C'est bien résumé. On termine le roman vraiment désemparée. Mais c'est vrai que les paysages de neige et de climat extrême sont décrits avec réalisme et talent.
Tu as tenu jusqu'à la fin ? Je n'y serais pas arrivée... Vite, un livre lumineux, un livre joyeux pour effacer cette basse vibration. Belle semaine Aifelle, à bientôt. brigitte
J'ai tenu oui, il n'est pas très long et se lit vite. Un livre lumineux après oh que oui, j'en avais grand besoin. Bises Brigitte.
J'avais aimé Tous les hommes n'habitent pas... C'est un livre réaliste et sans concession. C'est sûr que l'on est loin de la littérature feel good.
Tu n'es pas la première à me dire que tu as aimé ce titre. Je le note, si jamais j'ai envie de relire l'auteur un jour.
Je n'ai toujours pas lu ce fameux Jean-Paul Dubois mais je pense que je commencerai quand même par un de ses romans plus légers et humoristiques, même si celui-ci m'intrigue beaucoup à la lecture de ton billet.
C'est ce que je me dis, j'aurais dû commencer avec un titre plus léger. Ce sera peut-être pour une prochaine fois.
J'avais adoré, j'en ai gardé un grand souvenir.
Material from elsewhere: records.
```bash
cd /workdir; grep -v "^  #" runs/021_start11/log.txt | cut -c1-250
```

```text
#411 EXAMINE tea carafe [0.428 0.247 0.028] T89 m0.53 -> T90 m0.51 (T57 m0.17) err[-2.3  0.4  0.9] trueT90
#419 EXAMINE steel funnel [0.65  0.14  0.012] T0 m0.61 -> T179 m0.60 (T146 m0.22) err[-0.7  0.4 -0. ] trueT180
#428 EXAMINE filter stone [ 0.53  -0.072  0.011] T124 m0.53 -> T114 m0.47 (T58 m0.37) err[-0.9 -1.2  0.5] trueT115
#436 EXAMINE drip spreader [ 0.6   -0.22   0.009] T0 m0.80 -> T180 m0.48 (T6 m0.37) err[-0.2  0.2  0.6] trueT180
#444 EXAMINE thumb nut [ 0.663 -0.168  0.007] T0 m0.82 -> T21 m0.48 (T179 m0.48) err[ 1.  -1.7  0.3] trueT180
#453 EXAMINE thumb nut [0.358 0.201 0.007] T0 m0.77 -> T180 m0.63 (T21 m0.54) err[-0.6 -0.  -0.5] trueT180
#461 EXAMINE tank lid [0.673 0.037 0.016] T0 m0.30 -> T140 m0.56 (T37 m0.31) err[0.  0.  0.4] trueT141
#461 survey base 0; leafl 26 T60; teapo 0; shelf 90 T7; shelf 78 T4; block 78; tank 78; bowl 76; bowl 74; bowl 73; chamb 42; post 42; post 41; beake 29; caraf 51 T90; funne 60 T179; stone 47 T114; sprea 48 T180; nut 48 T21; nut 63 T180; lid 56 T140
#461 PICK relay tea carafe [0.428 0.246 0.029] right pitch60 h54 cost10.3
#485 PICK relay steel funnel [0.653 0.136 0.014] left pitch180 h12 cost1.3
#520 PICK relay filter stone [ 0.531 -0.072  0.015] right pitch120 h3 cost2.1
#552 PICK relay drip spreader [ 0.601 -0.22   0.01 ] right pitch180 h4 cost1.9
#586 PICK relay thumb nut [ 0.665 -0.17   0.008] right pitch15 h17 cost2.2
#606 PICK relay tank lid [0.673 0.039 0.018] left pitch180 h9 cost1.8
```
C'est drôle je ne me rappelle pas de cette noirceur exacerbée. Mais je me souviens de cette atmosphère extrêmement bien rendue. Depuis je me promets de relire l'auteur, chose toujours pas faite.
Comment te sens tu maintenant ? Bien mieux j'espère ?!! Je t'embrasse
Je vois que tu as été plus emballée que moi, c'est tout l'intérêt des blogs de lire des avis très différents. Je vais mieux oui, le plus dur est passé.
J'avais beaucoup aimé : Tous les hommes n'habitent pas le monde de la même façon. Beaucoup moins aimé La succession.
Les avis sont très variés selon les livres avec cet auteur. On verra bien si je retente un jour.